The new equipment is fitted with modern instrumentation and controls for better quality control of the products, better yields in the manufacturing process, and reliable equipment for improved productivity.
In addition, many specialised fields of industry such as metallurgy, chemistry, machining, and welding, can be found within the TRIGA production facility.
Upgrades to the sole source of TRIGA fuel strengthened safety measures and ensured the supply of TRIGA fuel to meet customers’ long-term demands. It means the fuel is also available for advancements in fuel designs for small modular reactors and potential advanced reactor opportunities.
With the necessary approvals from the French Nuclear Authority (ASN), TRIGA International resumed manufacturing operations of enriched zirconium-uranium ingots as scheduled.
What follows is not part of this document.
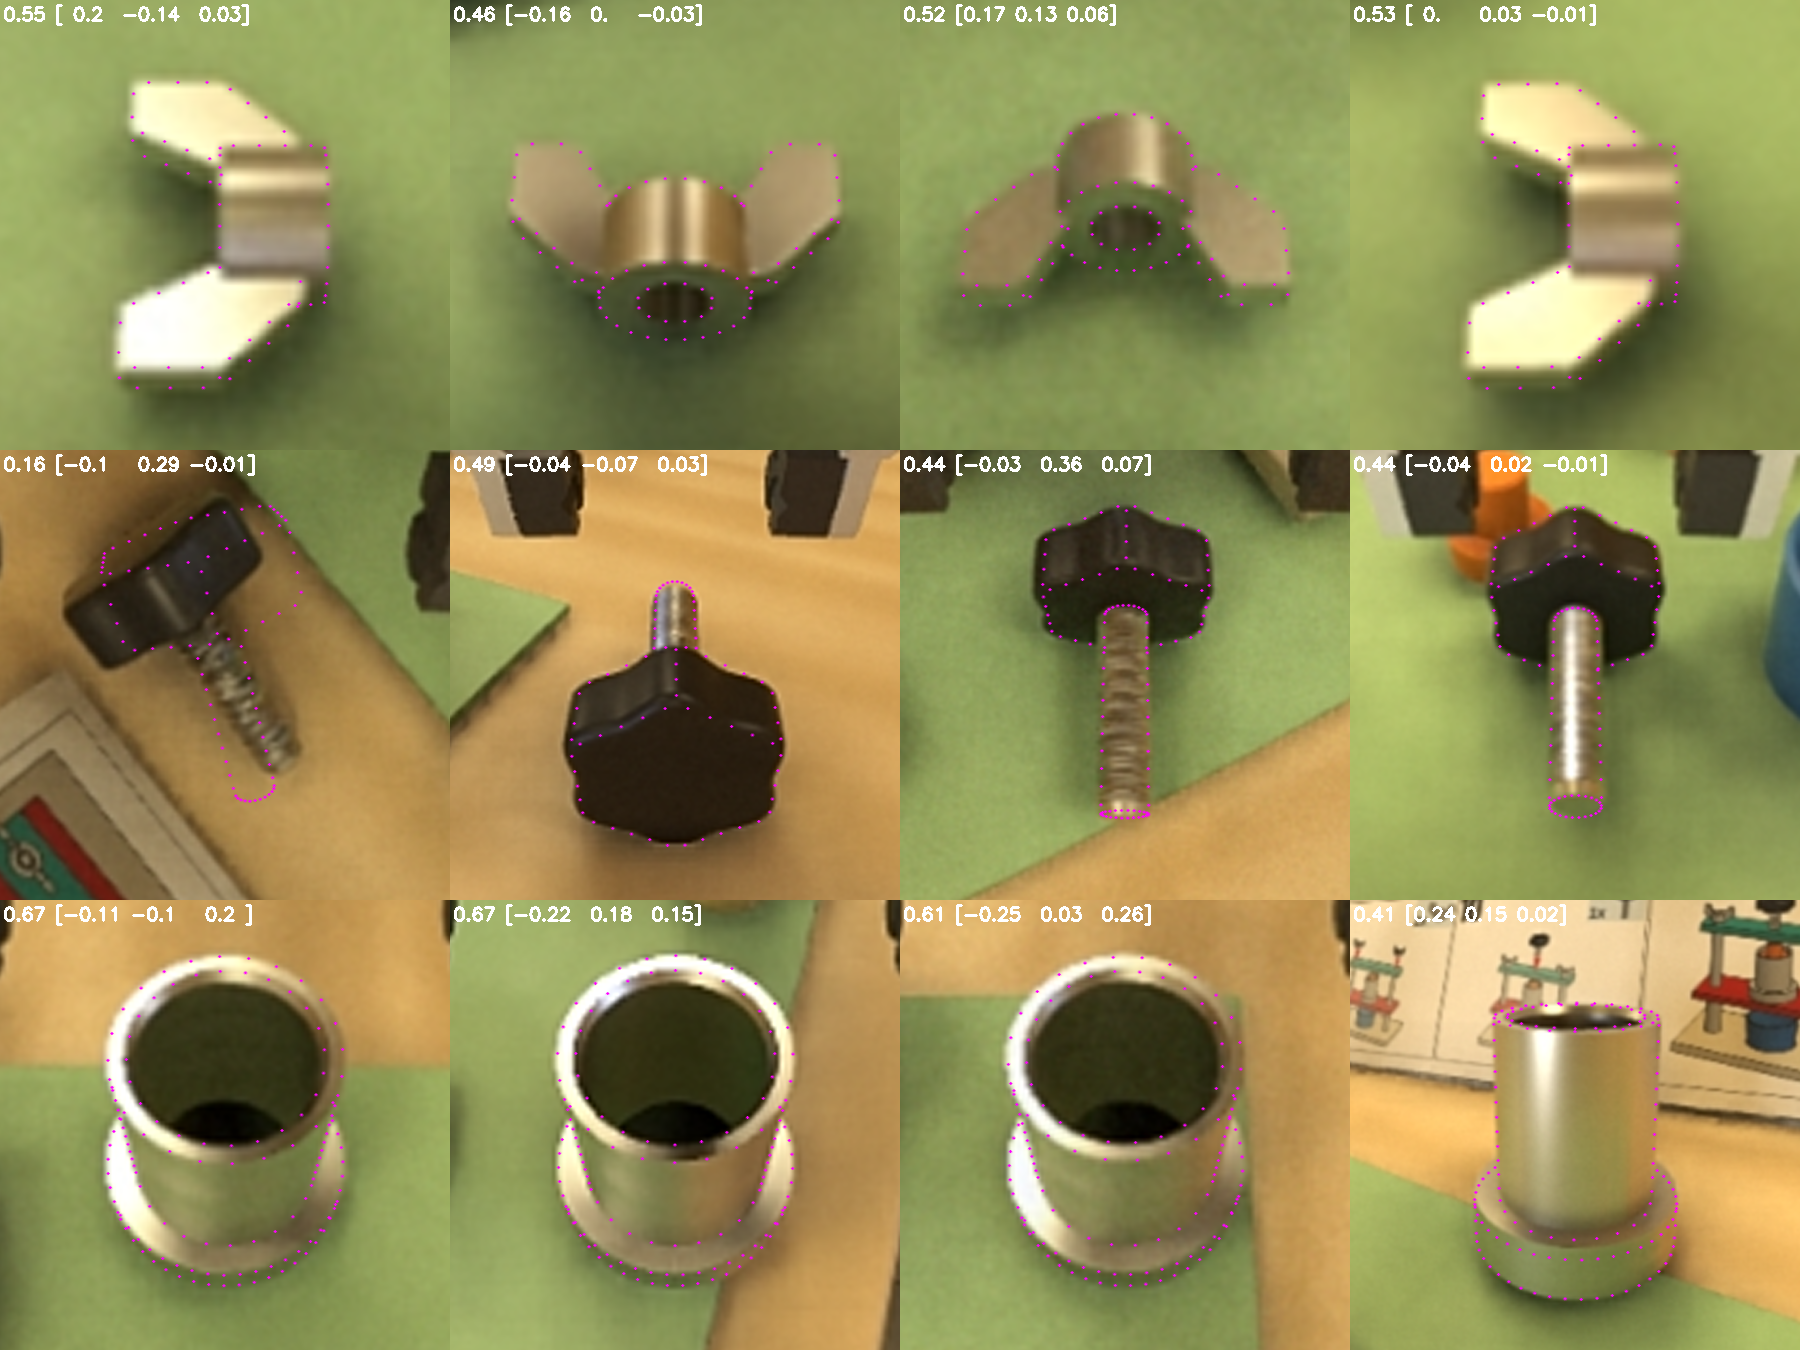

Rigorous quality assurance and quality control procedures ensure that the TRIGA fuel meets US standards and qualification requirements, such as the ASME Nuclear Quality Assurance (NAQ-1) certification programme.
Currently, there are 36 operational TRIGA reactors supporting research programmes in the US and around the world. These reactors provide access to nuclear technology and educational and experiential training for the next generation of scientists and engineers operating in the field of nuclear energy. These reactors are critical in gaining and maintaining the specialised competencies of the industry’s personnel now and into the future.
With the advancements being made in the nuclear industry, TRIGA nuclear fuel supports these reactors in their continued operations and in the development of the next generation of the vital clean energy workforce.
This article first appeared in Nuclear Engineering International magazine.